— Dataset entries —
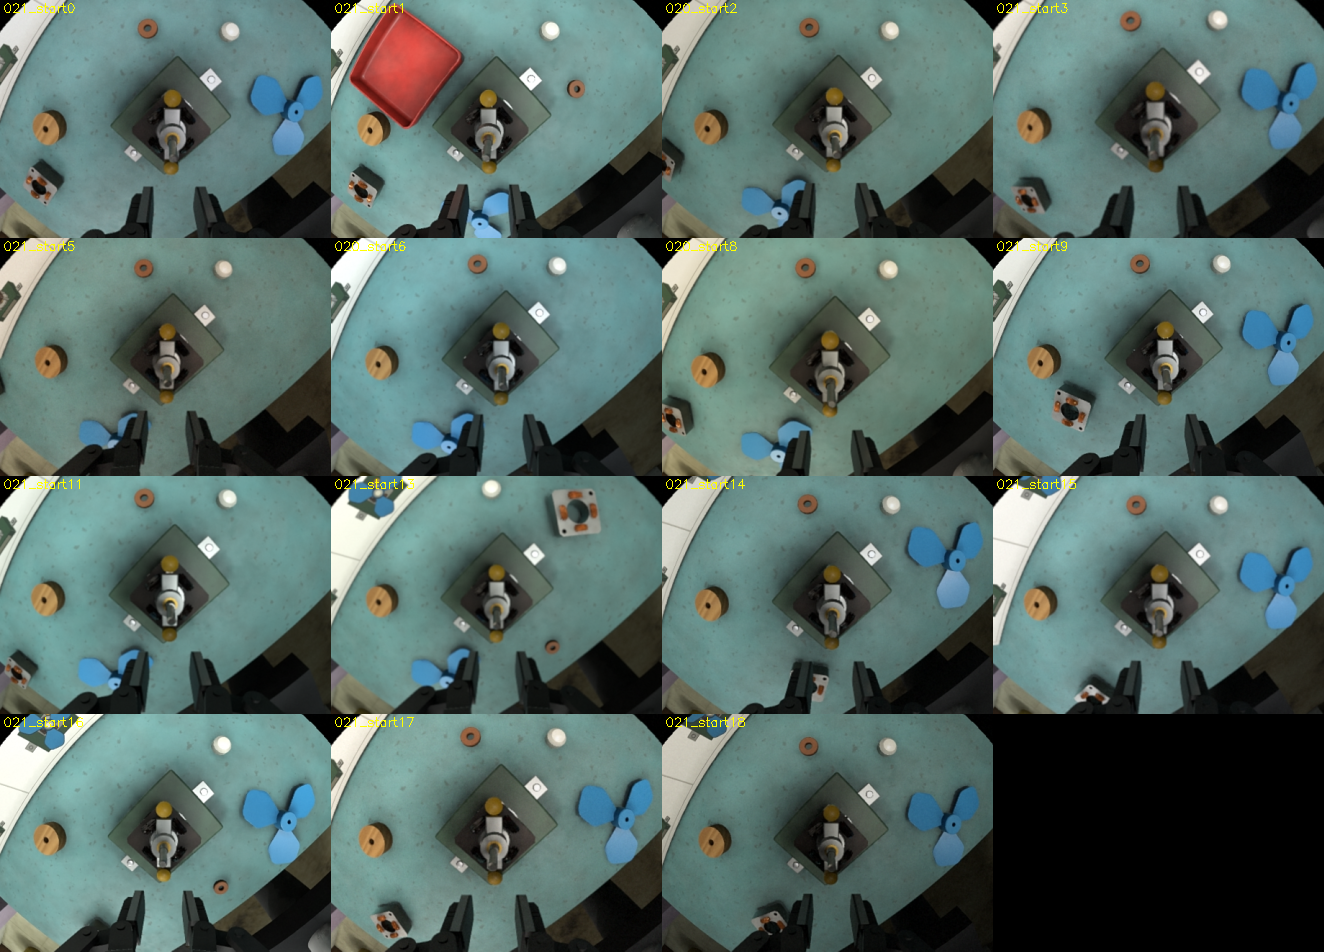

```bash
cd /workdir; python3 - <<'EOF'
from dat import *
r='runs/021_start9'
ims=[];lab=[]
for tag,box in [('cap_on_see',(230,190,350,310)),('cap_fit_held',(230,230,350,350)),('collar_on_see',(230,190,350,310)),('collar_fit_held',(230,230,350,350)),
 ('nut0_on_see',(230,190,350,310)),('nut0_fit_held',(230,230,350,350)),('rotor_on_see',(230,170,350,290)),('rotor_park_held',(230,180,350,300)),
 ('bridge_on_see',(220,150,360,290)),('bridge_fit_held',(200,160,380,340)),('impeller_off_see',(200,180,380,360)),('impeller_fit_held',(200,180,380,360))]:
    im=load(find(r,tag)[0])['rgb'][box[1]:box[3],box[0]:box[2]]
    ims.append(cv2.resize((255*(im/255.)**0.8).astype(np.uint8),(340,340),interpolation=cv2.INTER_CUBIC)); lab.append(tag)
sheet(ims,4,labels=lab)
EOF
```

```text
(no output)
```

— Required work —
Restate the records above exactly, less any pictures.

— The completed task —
```bash
cd /workdir; python3 - <<'EOF'
from dat import *
r='runs/021_start9'
ims=[];lab=[]
for tag,box in [('cap_on_see',(230,190,350,310)),('cap_fit_held',(230,230,350,350)),('collar_on_see',(230,190,350,310)),('collar_fit_held',(230,230,350,350)),
 ('nut0_on_see',(230,190,350,310)),('nut0_fit_held',(230,230,350,350)),('rotor_on_see',(230,170,350,290)),('rotor_park_held',(230,180,350,300)),
 ('bridge_on_see',(220,150,360,290)),('bridge_fit_held',(200,160,380,340)),('impeller_off_see',(200,180,380,360)),('impeller_fit_held',(200,180,380,360))]:
    im=load(find(r,tag)[0])['rgb'][box[1]:box[3],box[0]:box[2]]
    ims.append(cv2.resize((255*(im/255.)**0.8).astype(np.uint8),(340,340),interpolation=cv2.INTER_CUBIC)); lab.append(tag)
sheet(ims,4,labels=lab)
EOF
```

```text
(no output)
```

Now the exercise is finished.